Government cracks down on employment scams

Washington Post Staff Writer
Wednesday, March 2, 2011; 10:50 PM

The Federal Trade Commission has shut down operations at about a dozen companies that the agency said promised to help people find work but instead took their money.

The crackdown, announced Wednesday, was part of a yearlong sweep dubbed "Operation Empty Promises" that focused on rooting out employment scams. The Justice Department, the Postal Inspection Service and state law enforcement agencies also participated in the sweep, investigating more than 90 cases since last spring.

"While they were promising work, they were working over their victims," said David Vladeck, director of consumer protection at the FTC. He added that the companies "capitalize on the universal need for steady work and a stable income."

Since FTC Chairman Jon Leibowitz took over in 2009, the agency has targeted what it calls "last-dollar scams" that take advantage of consumers left vulnerable by the recession. Many are unemployed or may be saddled with debt, making them particularly susceptible to promises of guaranteed jobs or opportunities to work at home, officials said.

"In these difficult times, it is the fraudsters who find their window of opportunity," said Tony West, assistant attorney general for the Justice Department's civil division. Two companies were temporarily shut down last week after the FTC filed complaints against them in state courts.

The FTC said National Sales Group of Santa Barbara, Calif., advertised fake jobs on and charged applicants a fee for background checks. The company generated more than 17,000 complaints to law enforcement agencies, and CareerBuilder has since dropped the listings.

Another company targeted by the FTC, Ivy Capital, purported to help workers start their own Internet businesses and earn up to $10,000 a month. But the FTC said the Las Vegas-based firm instead defrauded consumers out of $40 million in fees for services such as tax advice and access to credit that were never delivered.

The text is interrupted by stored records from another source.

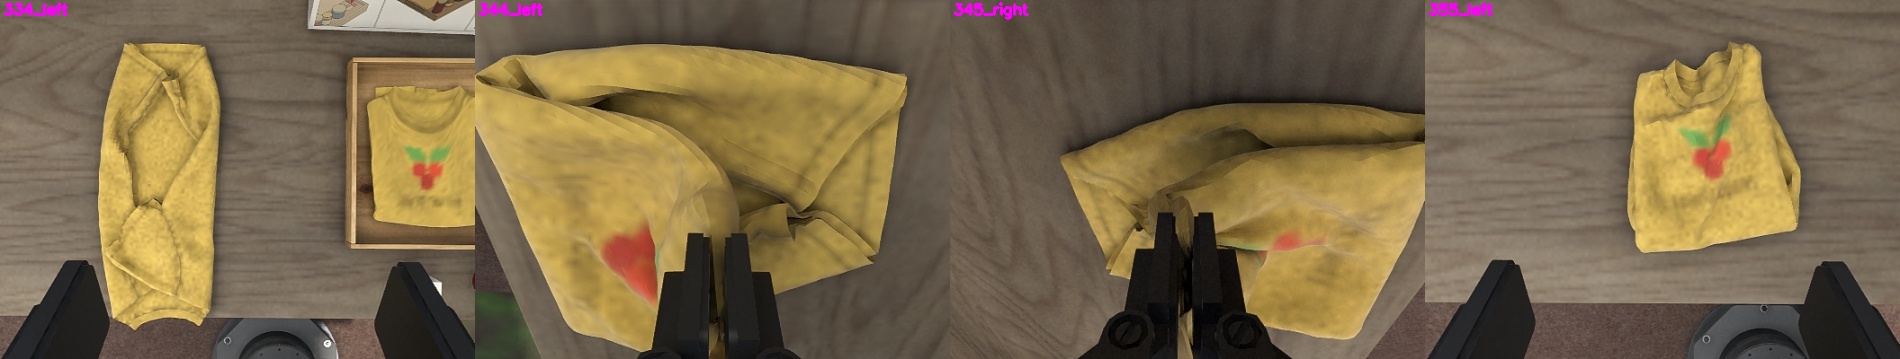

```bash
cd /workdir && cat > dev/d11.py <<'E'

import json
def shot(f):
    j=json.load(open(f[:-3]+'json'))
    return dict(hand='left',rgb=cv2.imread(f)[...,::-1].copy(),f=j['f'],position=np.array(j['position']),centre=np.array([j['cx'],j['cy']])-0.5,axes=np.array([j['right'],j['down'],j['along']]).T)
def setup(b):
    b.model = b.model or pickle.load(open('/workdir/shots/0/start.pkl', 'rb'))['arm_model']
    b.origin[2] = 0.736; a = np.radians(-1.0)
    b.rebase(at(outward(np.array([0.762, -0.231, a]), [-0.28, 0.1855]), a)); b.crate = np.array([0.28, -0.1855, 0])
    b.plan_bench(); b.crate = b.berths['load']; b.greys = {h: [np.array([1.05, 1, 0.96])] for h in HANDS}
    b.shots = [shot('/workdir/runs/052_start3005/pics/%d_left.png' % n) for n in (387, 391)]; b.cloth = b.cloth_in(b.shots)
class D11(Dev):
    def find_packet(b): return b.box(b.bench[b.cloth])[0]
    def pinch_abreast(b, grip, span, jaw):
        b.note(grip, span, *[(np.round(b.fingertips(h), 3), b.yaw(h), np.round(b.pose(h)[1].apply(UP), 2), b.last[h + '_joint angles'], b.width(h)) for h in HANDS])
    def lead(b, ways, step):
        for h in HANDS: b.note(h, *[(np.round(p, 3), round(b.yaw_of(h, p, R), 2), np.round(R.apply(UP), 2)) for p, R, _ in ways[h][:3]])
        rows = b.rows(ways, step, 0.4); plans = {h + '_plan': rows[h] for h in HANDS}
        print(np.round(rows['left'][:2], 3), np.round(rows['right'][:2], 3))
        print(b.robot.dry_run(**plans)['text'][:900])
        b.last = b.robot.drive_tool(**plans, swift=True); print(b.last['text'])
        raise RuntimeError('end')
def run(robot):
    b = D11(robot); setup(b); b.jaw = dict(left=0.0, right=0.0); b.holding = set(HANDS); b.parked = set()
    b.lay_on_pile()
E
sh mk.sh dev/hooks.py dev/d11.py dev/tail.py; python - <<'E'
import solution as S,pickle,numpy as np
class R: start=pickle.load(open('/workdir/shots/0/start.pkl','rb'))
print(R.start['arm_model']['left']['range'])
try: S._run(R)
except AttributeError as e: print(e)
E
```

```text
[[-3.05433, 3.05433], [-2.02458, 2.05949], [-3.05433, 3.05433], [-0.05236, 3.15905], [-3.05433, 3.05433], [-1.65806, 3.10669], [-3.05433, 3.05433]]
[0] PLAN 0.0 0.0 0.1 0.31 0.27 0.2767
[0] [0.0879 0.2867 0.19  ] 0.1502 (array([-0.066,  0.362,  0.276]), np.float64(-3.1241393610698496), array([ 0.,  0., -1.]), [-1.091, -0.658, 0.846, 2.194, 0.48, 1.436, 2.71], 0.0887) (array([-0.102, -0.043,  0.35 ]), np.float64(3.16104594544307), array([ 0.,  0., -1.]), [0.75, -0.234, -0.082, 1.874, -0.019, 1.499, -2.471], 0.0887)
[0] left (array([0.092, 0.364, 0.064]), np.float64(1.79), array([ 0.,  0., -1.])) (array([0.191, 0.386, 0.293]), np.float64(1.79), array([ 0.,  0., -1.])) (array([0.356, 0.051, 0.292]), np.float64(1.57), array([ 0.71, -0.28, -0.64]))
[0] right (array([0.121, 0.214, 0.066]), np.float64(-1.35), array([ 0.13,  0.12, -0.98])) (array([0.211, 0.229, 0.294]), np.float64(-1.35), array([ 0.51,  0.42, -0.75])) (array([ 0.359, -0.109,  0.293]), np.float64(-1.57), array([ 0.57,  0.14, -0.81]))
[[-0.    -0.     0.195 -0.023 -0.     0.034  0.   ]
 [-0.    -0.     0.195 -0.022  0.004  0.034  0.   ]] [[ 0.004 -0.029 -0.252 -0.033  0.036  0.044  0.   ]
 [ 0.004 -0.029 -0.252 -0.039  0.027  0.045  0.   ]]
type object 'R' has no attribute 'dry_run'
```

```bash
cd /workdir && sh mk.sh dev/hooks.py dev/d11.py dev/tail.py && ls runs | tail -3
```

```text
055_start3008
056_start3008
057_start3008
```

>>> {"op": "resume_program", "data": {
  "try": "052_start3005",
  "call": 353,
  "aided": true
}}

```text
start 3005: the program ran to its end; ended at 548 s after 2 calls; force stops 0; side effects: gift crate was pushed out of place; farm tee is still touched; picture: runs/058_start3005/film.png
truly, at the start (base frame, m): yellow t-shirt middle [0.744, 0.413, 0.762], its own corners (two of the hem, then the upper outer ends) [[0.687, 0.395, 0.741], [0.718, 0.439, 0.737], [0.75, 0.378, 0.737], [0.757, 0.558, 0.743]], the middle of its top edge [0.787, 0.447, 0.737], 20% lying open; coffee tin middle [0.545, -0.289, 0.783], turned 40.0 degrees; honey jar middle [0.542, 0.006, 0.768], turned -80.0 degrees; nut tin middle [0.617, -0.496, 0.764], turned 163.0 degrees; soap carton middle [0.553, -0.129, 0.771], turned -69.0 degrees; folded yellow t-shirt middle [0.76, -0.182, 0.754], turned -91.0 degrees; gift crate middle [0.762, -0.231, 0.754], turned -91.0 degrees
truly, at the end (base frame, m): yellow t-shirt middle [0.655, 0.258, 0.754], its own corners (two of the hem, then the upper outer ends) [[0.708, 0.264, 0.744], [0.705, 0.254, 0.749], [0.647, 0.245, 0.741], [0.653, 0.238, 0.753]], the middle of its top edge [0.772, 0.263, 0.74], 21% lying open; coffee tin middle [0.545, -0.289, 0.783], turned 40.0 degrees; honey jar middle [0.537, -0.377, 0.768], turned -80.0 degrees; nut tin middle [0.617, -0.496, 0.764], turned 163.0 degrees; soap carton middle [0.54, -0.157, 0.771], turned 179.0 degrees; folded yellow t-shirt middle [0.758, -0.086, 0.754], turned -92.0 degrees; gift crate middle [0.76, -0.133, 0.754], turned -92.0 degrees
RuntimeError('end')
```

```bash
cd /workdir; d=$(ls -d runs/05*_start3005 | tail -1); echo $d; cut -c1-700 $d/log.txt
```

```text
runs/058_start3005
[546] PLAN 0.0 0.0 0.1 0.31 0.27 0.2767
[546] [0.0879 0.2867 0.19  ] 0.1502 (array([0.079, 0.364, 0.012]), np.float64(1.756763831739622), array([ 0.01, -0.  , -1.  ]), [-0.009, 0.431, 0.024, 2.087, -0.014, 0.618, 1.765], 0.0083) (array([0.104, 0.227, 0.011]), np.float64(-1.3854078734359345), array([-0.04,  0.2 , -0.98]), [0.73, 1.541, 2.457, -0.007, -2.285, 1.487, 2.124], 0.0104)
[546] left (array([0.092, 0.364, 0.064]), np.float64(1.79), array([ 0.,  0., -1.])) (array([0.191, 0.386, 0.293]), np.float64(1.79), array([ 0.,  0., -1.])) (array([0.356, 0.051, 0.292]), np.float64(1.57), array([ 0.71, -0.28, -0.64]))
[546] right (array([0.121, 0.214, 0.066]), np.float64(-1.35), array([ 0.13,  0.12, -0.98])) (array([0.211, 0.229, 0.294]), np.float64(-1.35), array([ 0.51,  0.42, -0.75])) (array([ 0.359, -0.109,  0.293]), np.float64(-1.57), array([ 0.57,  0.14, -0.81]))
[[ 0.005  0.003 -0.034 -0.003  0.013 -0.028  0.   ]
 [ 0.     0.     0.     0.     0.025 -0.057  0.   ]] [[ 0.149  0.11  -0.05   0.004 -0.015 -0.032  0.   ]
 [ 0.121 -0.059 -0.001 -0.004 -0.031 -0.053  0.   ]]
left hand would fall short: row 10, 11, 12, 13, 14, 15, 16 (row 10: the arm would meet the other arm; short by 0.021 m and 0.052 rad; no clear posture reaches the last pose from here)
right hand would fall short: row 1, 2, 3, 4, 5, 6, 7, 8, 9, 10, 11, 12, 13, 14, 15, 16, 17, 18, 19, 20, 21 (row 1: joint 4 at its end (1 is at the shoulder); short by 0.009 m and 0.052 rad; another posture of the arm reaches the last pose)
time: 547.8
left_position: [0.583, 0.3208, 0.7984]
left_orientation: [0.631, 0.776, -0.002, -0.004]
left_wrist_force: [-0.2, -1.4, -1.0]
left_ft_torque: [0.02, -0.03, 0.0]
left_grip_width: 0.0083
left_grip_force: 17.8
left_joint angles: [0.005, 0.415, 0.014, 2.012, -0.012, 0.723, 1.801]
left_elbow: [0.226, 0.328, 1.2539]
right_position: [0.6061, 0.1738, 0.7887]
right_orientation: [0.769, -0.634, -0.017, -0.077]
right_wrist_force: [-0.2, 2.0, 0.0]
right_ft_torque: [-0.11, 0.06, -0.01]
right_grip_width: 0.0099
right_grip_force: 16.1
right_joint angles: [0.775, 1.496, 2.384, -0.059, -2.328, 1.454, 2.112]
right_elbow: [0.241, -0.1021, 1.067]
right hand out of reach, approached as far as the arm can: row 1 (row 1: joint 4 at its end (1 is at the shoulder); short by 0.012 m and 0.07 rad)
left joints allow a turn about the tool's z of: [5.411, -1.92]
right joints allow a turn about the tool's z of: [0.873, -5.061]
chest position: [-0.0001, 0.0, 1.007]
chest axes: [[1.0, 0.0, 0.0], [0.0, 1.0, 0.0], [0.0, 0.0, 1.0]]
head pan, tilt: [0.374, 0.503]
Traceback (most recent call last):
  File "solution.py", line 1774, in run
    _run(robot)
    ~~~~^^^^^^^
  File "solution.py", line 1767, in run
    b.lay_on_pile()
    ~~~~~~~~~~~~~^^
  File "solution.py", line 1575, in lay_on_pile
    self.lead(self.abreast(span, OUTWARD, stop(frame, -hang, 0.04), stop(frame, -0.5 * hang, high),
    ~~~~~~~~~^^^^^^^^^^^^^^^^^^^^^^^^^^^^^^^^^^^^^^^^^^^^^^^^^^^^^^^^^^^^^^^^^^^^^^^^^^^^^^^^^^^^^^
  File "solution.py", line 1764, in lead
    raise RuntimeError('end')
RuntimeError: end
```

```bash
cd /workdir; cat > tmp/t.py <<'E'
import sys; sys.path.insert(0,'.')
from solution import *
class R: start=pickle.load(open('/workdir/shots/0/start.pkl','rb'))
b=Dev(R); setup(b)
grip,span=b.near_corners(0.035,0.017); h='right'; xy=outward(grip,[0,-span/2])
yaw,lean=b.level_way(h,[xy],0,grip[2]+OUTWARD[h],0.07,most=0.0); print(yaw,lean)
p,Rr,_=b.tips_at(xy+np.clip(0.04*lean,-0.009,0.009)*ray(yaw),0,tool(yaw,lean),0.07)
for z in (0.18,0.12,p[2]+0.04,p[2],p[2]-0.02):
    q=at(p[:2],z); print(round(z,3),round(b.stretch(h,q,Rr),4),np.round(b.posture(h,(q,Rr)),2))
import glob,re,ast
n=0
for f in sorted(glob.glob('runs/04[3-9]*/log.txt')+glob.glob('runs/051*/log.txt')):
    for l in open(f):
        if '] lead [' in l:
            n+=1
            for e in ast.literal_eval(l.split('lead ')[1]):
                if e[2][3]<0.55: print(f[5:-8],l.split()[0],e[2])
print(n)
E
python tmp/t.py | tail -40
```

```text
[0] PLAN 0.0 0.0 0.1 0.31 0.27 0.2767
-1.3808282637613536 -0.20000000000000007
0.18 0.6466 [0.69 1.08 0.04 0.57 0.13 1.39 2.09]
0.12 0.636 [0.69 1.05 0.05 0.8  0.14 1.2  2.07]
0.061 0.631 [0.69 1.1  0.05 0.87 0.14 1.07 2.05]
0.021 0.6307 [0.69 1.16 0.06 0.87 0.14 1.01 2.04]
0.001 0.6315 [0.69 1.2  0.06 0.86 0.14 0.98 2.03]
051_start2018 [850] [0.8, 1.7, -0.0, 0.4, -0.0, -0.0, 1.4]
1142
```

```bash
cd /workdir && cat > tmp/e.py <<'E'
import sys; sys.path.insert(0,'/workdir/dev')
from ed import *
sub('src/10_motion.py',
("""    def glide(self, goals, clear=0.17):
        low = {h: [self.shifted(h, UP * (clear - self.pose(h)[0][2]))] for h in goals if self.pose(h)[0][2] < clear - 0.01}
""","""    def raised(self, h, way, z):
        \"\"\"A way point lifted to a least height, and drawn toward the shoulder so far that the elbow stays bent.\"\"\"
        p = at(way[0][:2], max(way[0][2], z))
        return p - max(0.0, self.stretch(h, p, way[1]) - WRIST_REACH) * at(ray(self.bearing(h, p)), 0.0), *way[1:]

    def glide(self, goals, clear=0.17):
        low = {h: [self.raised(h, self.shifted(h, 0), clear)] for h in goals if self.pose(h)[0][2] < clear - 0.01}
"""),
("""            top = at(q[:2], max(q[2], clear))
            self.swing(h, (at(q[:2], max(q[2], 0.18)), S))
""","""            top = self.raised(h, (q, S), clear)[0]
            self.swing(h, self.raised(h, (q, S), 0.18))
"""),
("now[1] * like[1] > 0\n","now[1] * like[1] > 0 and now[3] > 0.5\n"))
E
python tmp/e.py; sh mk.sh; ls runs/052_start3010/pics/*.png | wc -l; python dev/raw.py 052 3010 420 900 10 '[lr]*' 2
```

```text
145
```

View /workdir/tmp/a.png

Tom Bernard of Florida said he signed up for Ivy Capital's program in June 2009 after he was laid off from his job. He spent roughly $12,000 on online seminars and fees before deciding that the program wasn't working and demanding his money back, he said. The company was only willing to refund $400, and Bernard said he has been trying to pay off his credit card ever since and is still unemployed.

He said he had thought the program "would be a way to help tide me over."

The FTC filed its complaint last week against Ivy Capital. The most recent post on Ivy Capital's Web site is from late 2009, and no one connected to the company could be reached for comment. An attorney for National Sales Group said he had no comment on the complaint. Although the FTC can halt business at a company it thinks is questionable, a court must decide whether it has violated the law.

"The announcement of these actions today is going to continue to be a warning bell for all of these advertisers," said Jeff Ifrah, a lawyer who specializes in white-collar defense. But, he added, "I think the FTC has a responsibility to communicate to the public with greater clarity as to what it considers to be deceptive."

Seven other employment cases brought by the FTC were closed as part of the sweep through settlements with the companies or court orders against them. They include La Association Nacional de Trabajo, Darling Angel Pin Creations, Global U.S. Resources, U.S. Work Alliance, Preferred Platinum Services Network, Abili-Staff and Entertainment Work.

Meanwhile, the Justice Department won 48 cases involving job scams in the past year and the Postal Inspection Service brought seven civil actions. Agencies in several states, including Maryland, and authorities in the District investigated 28 cases.

West, of the Justice Department, cautioned that it is consumers, not federal agencies, who are on the front lines of fighting fraud. Even if a company is found to have broken laws, consumers often do not get their money back.

"When consumers lose their money in frauds like this, it is very difficult to make them whole," he said.

That has led to another investigation by the FTC and the Justice Department into Business Recovery Services, which claimed to help consumers recover money from other job scams. The firm charged customers an advance fee of as much as $499 and produced few results, the agencies said. The Arizona-based company refused to answer questions about the case.